ALEX MARQUARDT, CNN SENIOR NATIONAL SECURITY CORRESPONDENT: John this highly anticipated sit down between the Secretary of State Antony Blinken and his Russian counterpart Sergey Lavrov was serious and sober according to Blinken. But it did not result in any sort of concrete agreement that would lead to the immediate de-escalation of this crisis between Russia and Ukraine. Nor did Secretary Blinken layout explicitly what the serious consequences would be for Russia, should they decide to invade Ukraine. Blinken did tell the Russians both before this meeting and in it that there would be serious costs from the U.S. and its allies if Russia does decide to go ahead with military action.

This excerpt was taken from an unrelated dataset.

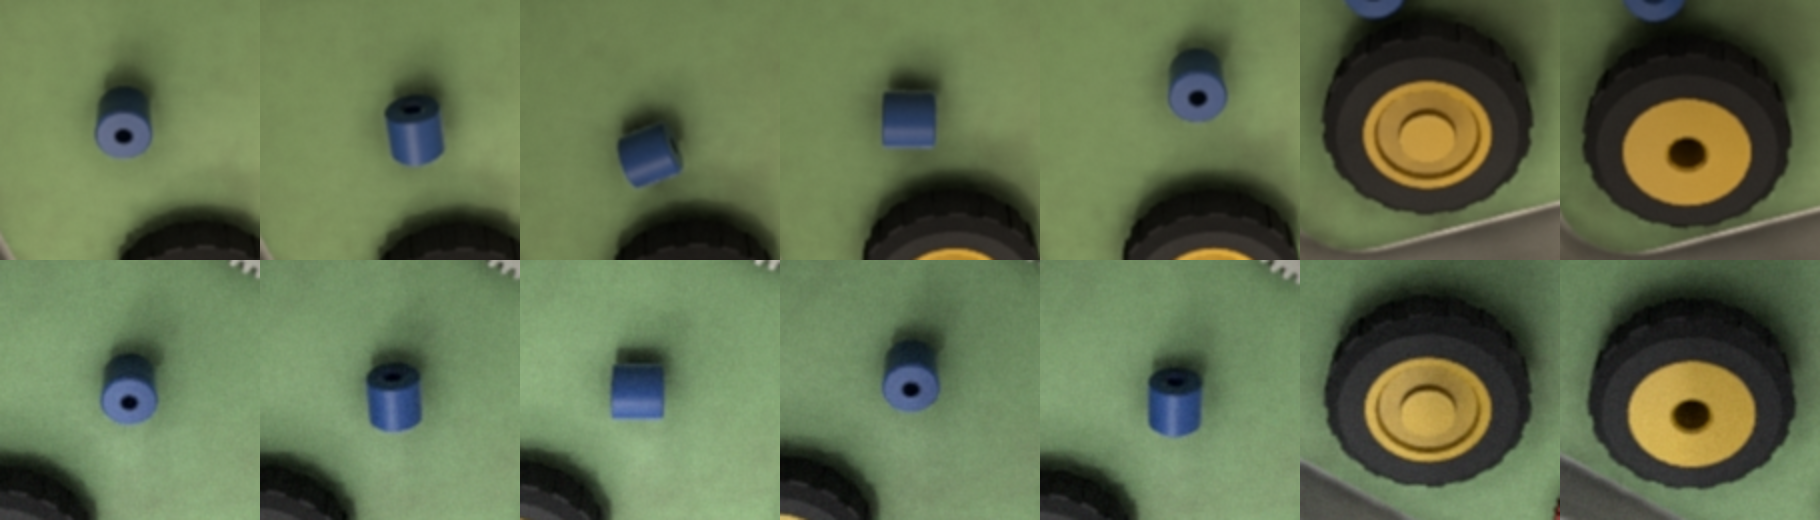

ANTONY BLINKEN, SECRETARY OF STATE: Foreign Minister Lavrov and I had candid exchanges on our different perspectives. We agreed to report those back to our presidents who may have the opportunity to speak directly in the near future.


MARQUARDT: Blinken says it is not clear whether Russia has made up its mind to invade Ukraine or not, but that they have put in place the capacity to do so in short order. What the U.S. and NATO are seeing right now is very similar to what they saw in 2014 when Russia did invade and ended up annexing Crimea. John?

KING: Thank you to Alex Marquardt for that. Speaker Nancy Pelosi says the House will vote today on a deal to keep the government funded, that one day before a deadline to avoid a shutdown except there's still a few Republican senators who could torpedo the bill. They're trying to take a stand against President Biden's federal vaccine mandate. Majority Leader Chuck Schumer on the Senate side says he hopes cooler heads will prevail.

The Los Angeles chapter of Planned Parenthood has been hit by a ransomware attack. It happened back in October and exposed the personal information of about 400,000 patients. It was revealed though, as the Supreme Court heard arguments on the Mississippi abortion law, data such as insurance information, diagnosis, prescriptions, and procedures were stolen.

The second gentleman Doug Emhoff made some history last night as the first Jewish spouse of a president or vice president. He took part a lead role in a celebration of Hanukkah at the White House.


DOUGLAS EMHOFF, SECOND GENTLEMAN: And then to think that today I'm here before you as the first Jewish spouse of an American president or vice president, celebrating Hanukkah in the people's house. It's humbling and it's not lost on me that I stand before you all on the half of all the Jewish families and communities out there across our country.



KING: The menorah used and that ceremony last night was made by artist and Holocaust survivor Manfred Anson.

Thanks for joining us today in Inside Politics. Hope to see you back here this time tomorrow. Ana Cabrera picks up our coverage on a very busy news day right now.